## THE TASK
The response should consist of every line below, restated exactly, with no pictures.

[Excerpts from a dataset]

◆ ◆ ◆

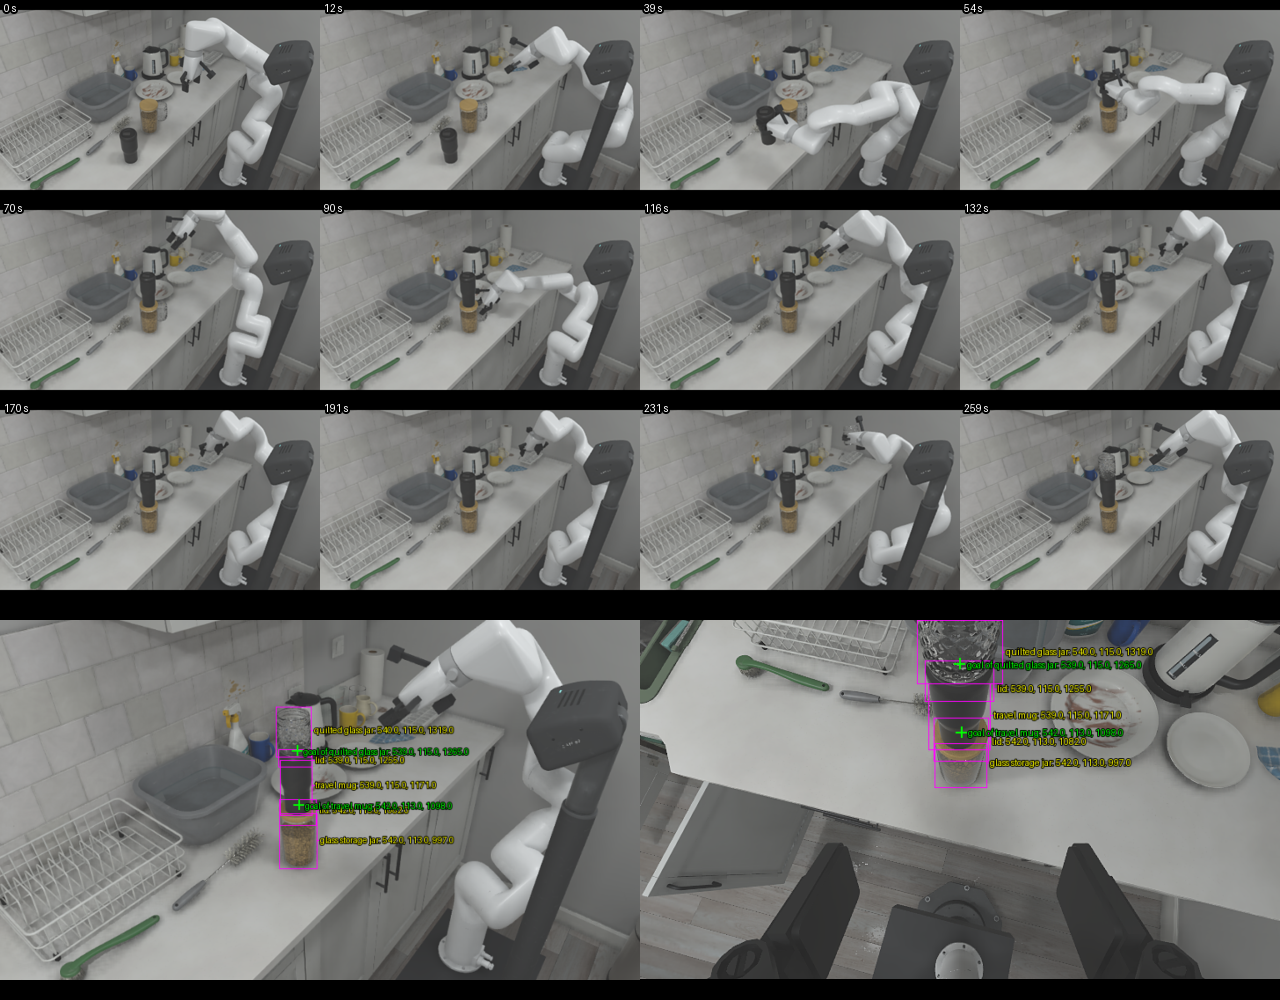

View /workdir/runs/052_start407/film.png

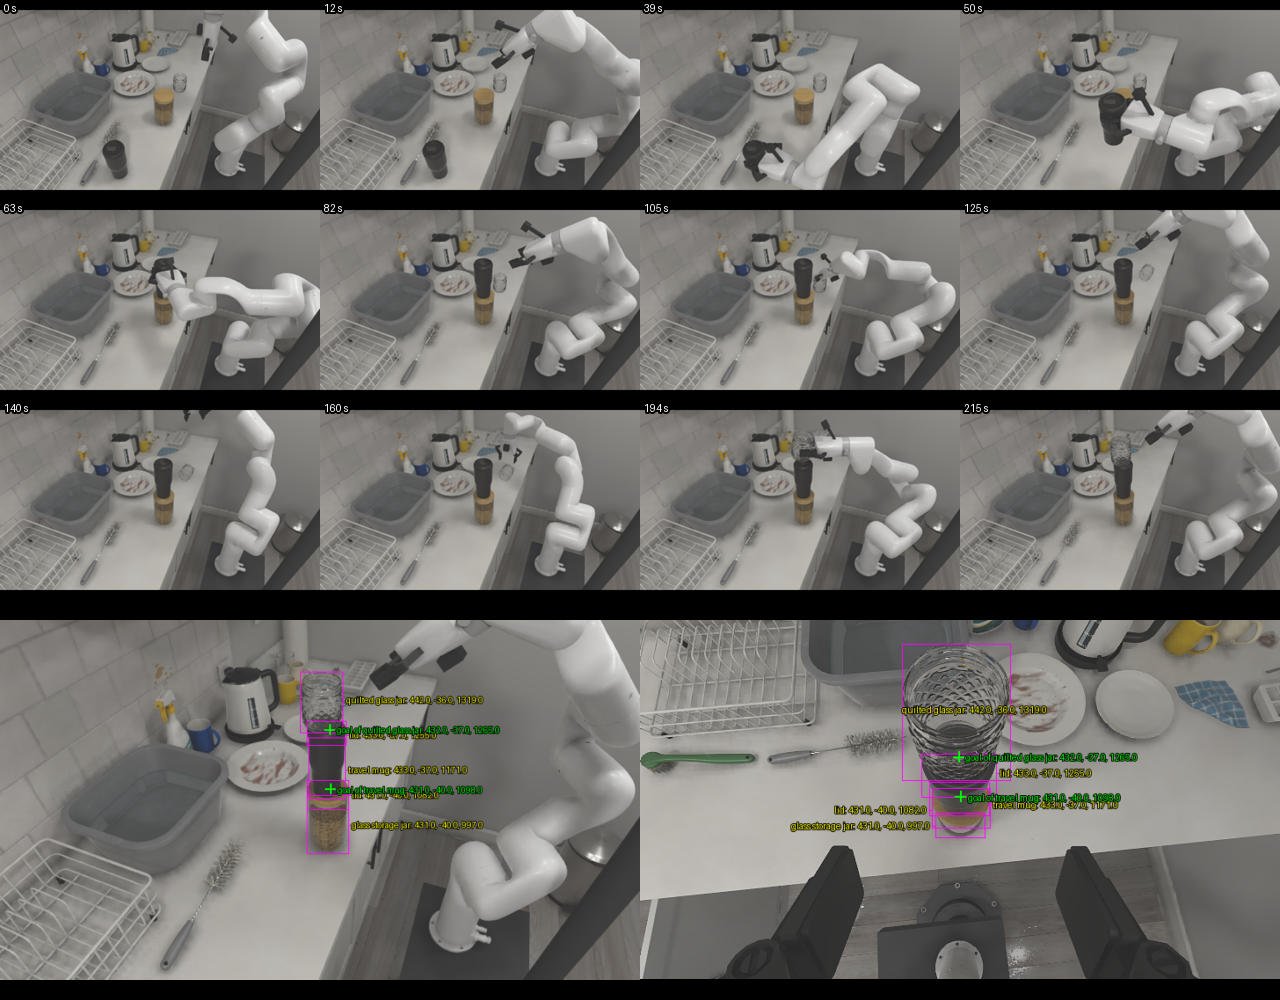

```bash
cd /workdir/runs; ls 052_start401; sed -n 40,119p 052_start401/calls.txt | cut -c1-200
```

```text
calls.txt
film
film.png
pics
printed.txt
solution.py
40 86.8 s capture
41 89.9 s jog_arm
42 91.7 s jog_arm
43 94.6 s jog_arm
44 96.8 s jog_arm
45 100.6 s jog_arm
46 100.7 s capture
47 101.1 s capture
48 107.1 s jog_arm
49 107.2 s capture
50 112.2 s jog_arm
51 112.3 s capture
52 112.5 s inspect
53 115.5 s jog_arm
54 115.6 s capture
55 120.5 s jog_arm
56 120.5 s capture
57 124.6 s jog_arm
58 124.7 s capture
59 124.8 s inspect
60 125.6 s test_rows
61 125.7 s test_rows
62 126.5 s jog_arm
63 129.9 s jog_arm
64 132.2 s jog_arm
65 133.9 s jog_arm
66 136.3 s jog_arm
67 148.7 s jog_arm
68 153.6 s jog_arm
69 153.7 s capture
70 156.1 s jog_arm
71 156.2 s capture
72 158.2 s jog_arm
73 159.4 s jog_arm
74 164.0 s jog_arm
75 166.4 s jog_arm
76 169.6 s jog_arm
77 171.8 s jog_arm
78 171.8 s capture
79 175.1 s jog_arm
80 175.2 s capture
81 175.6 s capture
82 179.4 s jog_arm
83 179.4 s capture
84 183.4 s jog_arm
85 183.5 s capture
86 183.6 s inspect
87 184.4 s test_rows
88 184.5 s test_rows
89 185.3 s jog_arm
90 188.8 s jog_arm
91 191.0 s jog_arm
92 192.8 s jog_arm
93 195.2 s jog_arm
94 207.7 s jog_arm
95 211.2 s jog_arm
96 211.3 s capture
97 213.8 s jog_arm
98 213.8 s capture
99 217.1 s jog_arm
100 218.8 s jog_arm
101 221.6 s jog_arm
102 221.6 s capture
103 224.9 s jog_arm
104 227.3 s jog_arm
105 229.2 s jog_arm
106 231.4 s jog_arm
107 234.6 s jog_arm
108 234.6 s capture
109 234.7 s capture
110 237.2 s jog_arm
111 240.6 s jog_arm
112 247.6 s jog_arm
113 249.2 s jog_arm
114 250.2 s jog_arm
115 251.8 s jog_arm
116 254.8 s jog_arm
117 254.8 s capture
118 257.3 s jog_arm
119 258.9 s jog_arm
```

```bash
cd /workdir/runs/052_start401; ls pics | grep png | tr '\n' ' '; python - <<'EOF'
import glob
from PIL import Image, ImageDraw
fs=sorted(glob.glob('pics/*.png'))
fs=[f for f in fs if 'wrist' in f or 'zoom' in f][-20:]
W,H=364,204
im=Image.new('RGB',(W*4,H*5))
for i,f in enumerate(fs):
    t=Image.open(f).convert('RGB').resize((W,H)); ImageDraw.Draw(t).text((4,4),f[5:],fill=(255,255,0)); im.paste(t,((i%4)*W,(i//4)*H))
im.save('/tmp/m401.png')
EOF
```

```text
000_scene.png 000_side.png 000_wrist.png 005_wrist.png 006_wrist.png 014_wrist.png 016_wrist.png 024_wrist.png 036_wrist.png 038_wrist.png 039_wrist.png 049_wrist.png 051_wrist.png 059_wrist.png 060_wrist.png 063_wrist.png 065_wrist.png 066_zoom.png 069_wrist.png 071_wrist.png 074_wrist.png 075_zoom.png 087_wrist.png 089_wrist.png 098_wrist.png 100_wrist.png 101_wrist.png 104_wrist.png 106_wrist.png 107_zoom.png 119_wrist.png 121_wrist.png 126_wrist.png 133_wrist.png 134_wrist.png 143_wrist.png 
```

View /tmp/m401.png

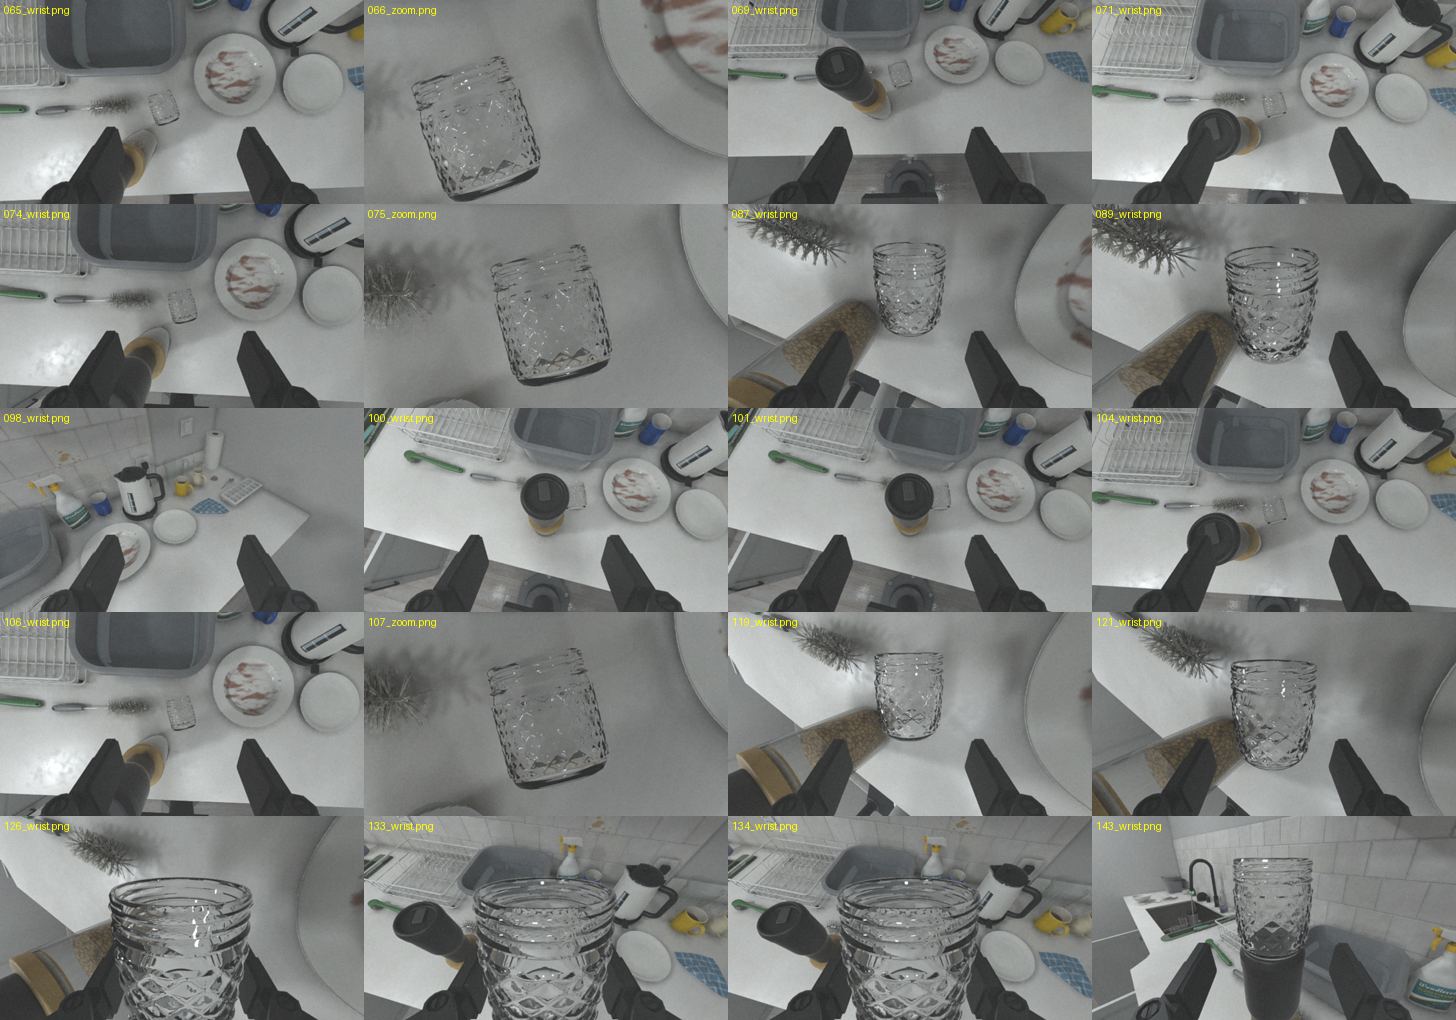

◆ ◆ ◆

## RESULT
View /workdir/runs/052_start407/film.png


```bash
cd /workdir/runs; ls 052_start401; sed -n 40,119p 052_start401/calls.txt | cut -c1-200
```

```text
calls.txt
film
film.png
pics
printed.txt
solution.py
40 86.8 s capture
41 89.9 s jog_arm
42 91.7 s jog_arm
43 94.6 s jog_arm
44 96.8 s jog_arm
45 100.6 s jog_arm
46 100.7 s capture
47 101.1 s capture
48 107.1 s jog_arm
49 107.2 s capture
50 112.2 s jog_arm
51 112.3 s capture
52 112.5 s inspect
53 115.5 s jog_arm
54 115.6 s capture
55 120.5 s jog_arm
56 120.5 s capture
57 124.6 s jog_arm
58 124.7 s capture
59 124.8 s inspect
60 125.6 s test_rows
61 125.7 s test_rows
62 126.5 s jog_arm
63 129.9 s jog_arm
64 132.2 s jog_arm
65 133.9 s jog_arm
66 136.3 s jog_arm
67 148.7 s jog_arm
68 153.6 s jog_arm
69 153.7 s capture
70 156.1 s jog_arm
71 156.2 s capture
72 158.2 s jog_arm
73 159.4 s jog_arm
74 164.0 s jog_arm
75 166.4 s jog_arm
76 169.6 s jog_arm
77 171.8 s jog_arm
78 171.8 s capture
79 175.1 s jog_arm
80 175.2 s capture
81 175.6 s capture
82 179.4 s jog_arm
83 179.4 s capture
84 183.4 s jog_arm
85 183.5 s capture
86 183.6 s inspect
87 184.4 s test_rows
88 184.5 s test_rows
89 185.3 s jog_arm
90 188.8 s jog_arm
91 191.0 s jog_arm
92 192.8 s jog_arm
93 195.2 s jog_arm
94 207.7 s jog_arm
95 211.2 s jog_arm
96 211.3 s capture
97 213.8 s jog_arm
98 213.8 s capture
99 217.1 s jog_arm
100 218.8 s jog_arm
101 221.6 s jog_arm
102 221.6 s capture
103 224.9 s jog_arm
104 227.3 s jog_arm
105 229.2 s jog_arm
106 231.4 s jog_arm
107 234.6 s jog_arm
108 234.6 s capture
109 234.7 s capture
110 237.2 s jog_arm
111 240.6 s jog_arm
112 247.6 s jog_arm
113 249.2 s jog_arm
114 250.2 s jog_arm
115 251.8 s jog_arm
116 254.8 s jog_arm
117 254.8 s capture
118 257.3 s jog_arm
119 258.9 s jog_arm
```

```bash
cd /workdir/runs/052_start401; ls pics | grep png | tr '\n' ' '; python - <<'EOF'
import glob
from PIL import Image, ImageDraw
fs=sorted(glob.glob('pics/*.png'))
fs=[f for f in fs if 'wrist' in f or 'zoom' in f][-20:]
W,H=364,204
im=Image.new('RGB',(W*4,H*5))
for i,f in enumerate(fs):
    t=Image.open(f).convert('RGB').resize((W,H)); ImageDraw.Draw(t).text((4,4),f[5:],fill=(255,255,0)); im.paste(t,((i%4)*W,(i//4)*H))
im.save('/tmp/m401.png')
EOF
```

```text
000_scene.png 000_side.png 000_wrist.png 005_wrist.png 006_wrist.png 014_wrist.png 016_wrist.png 024_wrist.png 036_wrist.png 038_wrist.png 039_wrist.png 049_wrist.png 051_wrist.png 059_wrist.png 060_wrist.png 063_wrist.png 065_wrist.png 066_zoom.png 069_wrist.png 071_wrist.png 074_wrist.png 075_zoom.png 087_wrist.png 089_wrist.png 098_wrist.png 100_wrist.png 101_wrist.png 104_wrist.png 106_wrist.png 107_zoom.png 119_wrist.png 121_wrist.png 126_wrist.png 133_wrist.png 134_wrist.png 143_wrist.png 
```

View /tmp/m401.png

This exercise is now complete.